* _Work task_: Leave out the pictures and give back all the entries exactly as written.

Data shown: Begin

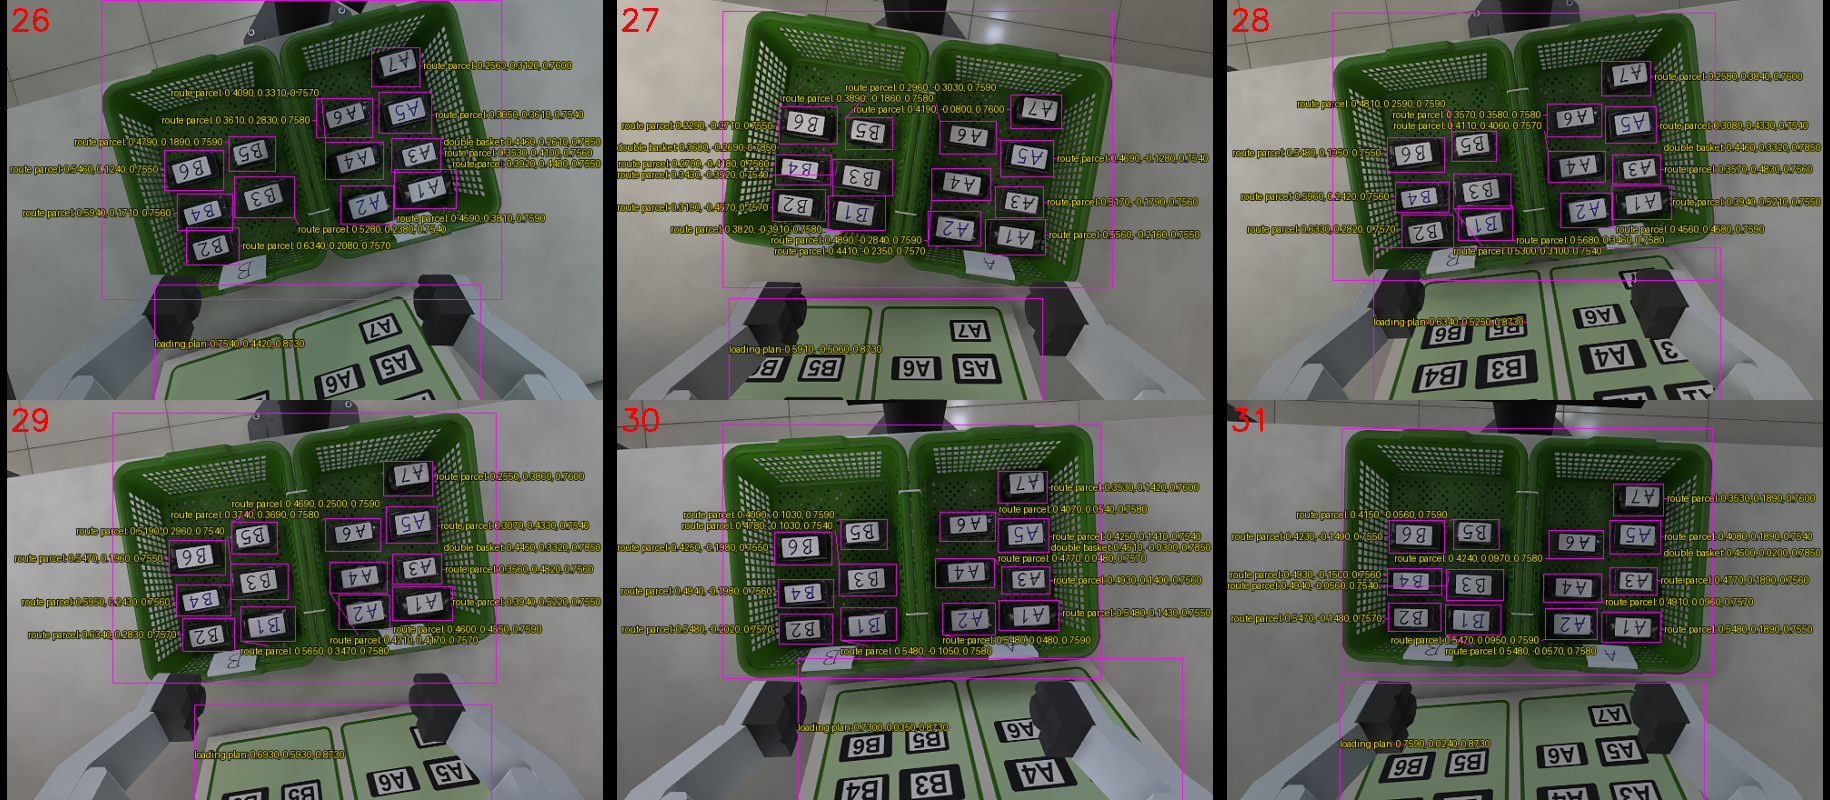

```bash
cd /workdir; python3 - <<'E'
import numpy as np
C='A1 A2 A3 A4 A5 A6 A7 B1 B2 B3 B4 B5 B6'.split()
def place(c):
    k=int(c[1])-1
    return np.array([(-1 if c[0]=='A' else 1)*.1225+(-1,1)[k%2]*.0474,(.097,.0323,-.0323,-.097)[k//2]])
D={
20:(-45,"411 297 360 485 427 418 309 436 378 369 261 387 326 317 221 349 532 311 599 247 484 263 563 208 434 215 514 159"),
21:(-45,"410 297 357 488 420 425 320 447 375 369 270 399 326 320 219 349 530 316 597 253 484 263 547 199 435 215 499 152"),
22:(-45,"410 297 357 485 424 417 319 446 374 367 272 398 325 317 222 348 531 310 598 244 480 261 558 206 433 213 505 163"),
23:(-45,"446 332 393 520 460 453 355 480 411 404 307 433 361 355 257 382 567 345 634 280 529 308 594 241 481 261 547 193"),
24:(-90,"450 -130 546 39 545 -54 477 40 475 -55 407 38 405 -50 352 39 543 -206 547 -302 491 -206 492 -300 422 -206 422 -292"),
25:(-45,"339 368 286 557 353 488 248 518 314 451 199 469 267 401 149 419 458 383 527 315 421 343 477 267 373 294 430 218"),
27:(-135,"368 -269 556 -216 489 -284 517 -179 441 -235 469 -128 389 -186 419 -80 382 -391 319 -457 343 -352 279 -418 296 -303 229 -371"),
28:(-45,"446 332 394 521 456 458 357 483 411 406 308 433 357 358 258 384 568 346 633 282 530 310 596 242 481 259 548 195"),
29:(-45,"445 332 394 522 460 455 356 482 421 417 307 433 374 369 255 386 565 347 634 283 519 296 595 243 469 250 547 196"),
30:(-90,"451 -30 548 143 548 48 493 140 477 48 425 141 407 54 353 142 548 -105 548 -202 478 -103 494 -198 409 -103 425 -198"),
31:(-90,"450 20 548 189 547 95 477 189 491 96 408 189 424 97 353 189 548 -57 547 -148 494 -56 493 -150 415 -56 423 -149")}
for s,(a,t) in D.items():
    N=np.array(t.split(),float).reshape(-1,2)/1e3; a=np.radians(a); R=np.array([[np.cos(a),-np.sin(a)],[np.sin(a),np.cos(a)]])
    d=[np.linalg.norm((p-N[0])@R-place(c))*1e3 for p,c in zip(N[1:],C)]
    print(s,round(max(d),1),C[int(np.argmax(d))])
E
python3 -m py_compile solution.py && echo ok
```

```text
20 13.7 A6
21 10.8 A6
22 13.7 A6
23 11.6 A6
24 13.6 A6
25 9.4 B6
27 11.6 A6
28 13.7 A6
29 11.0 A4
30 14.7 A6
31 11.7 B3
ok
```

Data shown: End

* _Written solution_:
```bash
cd /workdir; python3 - <<'E'
import numpy as np
C='A1 A2 A3 A4 A5 A6 A7 B1 B2 B3 B4 B5 B6'.split()
def place(c):
    k=int(c[1])-1
    return np.array([(-1 if c[0]=='A' else 1)*.1225+(-1,1)[k%2]*.0474,(.097,.0323,-.0323,-.097)[k//2]])
D={
20:(-45,"411 297 360 485 427 418 309 436 378 369 261 387 326 317 221 349 532 311 599 247 484 263 563 208 434 215 514 159"),
21:(-45,"410 297 357 488 420 425 320 447 375 369 270 399 326 320 219 349 530 316 597 253 484 263 547 199 435 215 499 152"),
22:(-45,"410 297 357 485 424 417 319 446 374 367 272 398 325 317 222 348 531 310 598 244 480 261 558 206 433 213 505 163"),
23:(-45,"446 332 393 520 460 453 355 480 411 404 307 433 361 355 257 382 567 345 634 280 529 308 594 241 481 261 547 193"),
24:(-90,"450 -130 546 39 545 -54 477 40 475 -55 407 38 405 -50 352 39 543 -206 547 -302 491 -206 492 -300 422 -206 422 -292"),
25:(-45,"339 368 286 557 353 488 248 518 314 451 199 469 267 401 149 419 458 383 527 315 421 343 477 267 373 294 430 218"),
27:(-135,"368 -269 556 -216 489 -284 517 -179 441 -235 469 -128 389 -186 419 -80 382 -391 319 -457 343 -352 279 -418 296 -303 229 -371"),
28:(-45,"446 332 394 521 456 458 357 483 411 406 308 433 357 358 258 384 568 346 633 282 530 310 596 242 481 259 548 195"),
29:(-45,"445 332 394 522 460 455 356 482 421 417 307 433 374 369 255 386 565 347 634 283 519 296 595 243 469 250 547 196"),
30:(-90,"451 -30 548 143 548 48 493 140 477 48 425 141 407 54 353 142 548 -105 548 -202 478 -103 494 -198 409 -103 425 -198"),
31:(-90,"450 20 548 189 547 95 477 189 491 96 408 189 424 97 353 189 548 -57 547 -148 494 -56 493 -150 415 -56 423 -149")}
for s,(a,t) in D.items():
    N=np.array(t.split(),float).reshape(-1,2)/1e3; a=np.radians(a); R=np.array([[np.cos(a),-np.sin(a)],[np.sin(a),np.cos(a)]])
    d=[np.linalg.norm((p-N[0])@R-place(c))*1e3 for p,c in zip(N[1:],C)]
    print(s,round(max(d),1),C[int(np.argmax(d))])
E
python3 -m py_compile solution.py && echo ok
```

```text
20 13.7 A6
21 10.8 A6
22 13.7 A6
23 11.6 A6
24 13.6 A6
25 9.4 B6
27 11.6 A6
28 13.7 A6
29 11.0 A4
30 14.7 A6
31 11.7 B3
ok
```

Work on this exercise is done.